La deuxième : ne pas accepter de souffrir en silence. Les symptômes de la ménopause ne sont pas une fatalité que l’on doit « subir » par stoïcisme ou par peur des traitements. En 2026, les options sont nombreuses, bien évaluées et personnalisables. Que l’on choisisse le THS, les alternatives naturelles ou une combinaison des deux, il existe une solution adaptée à chaque profil.

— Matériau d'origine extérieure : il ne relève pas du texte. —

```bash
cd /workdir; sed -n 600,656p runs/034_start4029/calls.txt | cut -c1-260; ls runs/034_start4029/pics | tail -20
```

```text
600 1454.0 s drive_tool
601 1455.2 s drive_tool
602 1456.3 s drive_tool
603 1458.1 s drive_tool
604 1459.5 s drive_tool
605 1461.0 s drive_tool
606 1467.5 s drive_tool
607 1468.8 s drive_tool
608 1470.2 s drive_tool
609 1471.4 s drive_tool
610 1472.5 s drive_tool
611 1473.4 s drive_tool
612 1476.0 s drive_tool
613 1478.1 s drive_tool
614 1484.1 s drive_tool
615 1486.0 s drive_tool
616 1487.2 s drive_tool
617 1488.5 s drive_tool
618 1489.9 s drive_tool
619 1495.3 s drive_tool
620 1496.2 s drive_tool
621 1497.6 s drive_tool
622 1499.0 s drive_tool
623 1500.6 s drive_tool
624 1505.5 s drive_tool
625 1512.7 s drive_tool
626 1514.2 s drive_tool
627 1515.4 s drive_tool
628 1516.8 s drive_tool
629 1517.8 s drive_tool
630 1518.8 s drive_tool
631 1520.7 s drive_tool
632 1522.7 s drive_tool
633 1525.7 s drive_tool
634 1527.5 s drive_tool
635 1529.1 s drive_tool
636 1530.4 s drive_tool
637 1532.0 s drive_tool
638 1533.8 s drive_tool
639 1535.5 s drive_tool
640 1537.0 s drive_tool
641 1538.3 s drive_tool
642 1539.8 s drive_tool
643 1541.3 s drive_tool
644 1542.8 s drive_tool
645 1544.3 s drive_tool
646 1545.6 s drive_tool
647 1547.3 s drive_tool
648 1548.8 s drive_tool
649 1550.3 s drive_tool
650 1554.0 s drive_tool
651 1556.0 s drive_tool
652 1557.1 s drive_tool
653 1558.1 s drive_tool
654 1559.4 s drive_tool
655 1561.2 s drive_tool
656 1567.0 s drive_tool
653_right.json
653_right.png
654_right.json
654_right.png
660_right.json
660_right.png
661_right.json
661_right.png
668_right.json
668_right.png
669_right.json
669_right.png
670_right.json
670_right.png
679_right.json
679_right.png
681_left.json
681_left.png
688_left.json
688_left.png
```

L’important est d’avoir un médecin qui vous écoute et prend le temps d’évaluer votre situation individuelle.

La troisième, et peut-être la plus importante sur le fond : profiter de cette période de transition pour réaliser un bilan de santé complet incluant un bilan cardiovasculaire, une ostéodensitométrie si indiquée, un bilan métabolique et une mise à jour des dépistages. La ménopause est une fenêtre d’opportunité formidable pour investir dans sa santé à long terme. Les femmes qui saisissent cette opportunité vieillissent mieux, en meilleure santé cardiovasculaire et osseuse. C’est le message positif que je souhaite laisser : la ménopause, bien accompagnée, peut être le début de décennies très actives et épanouissantes.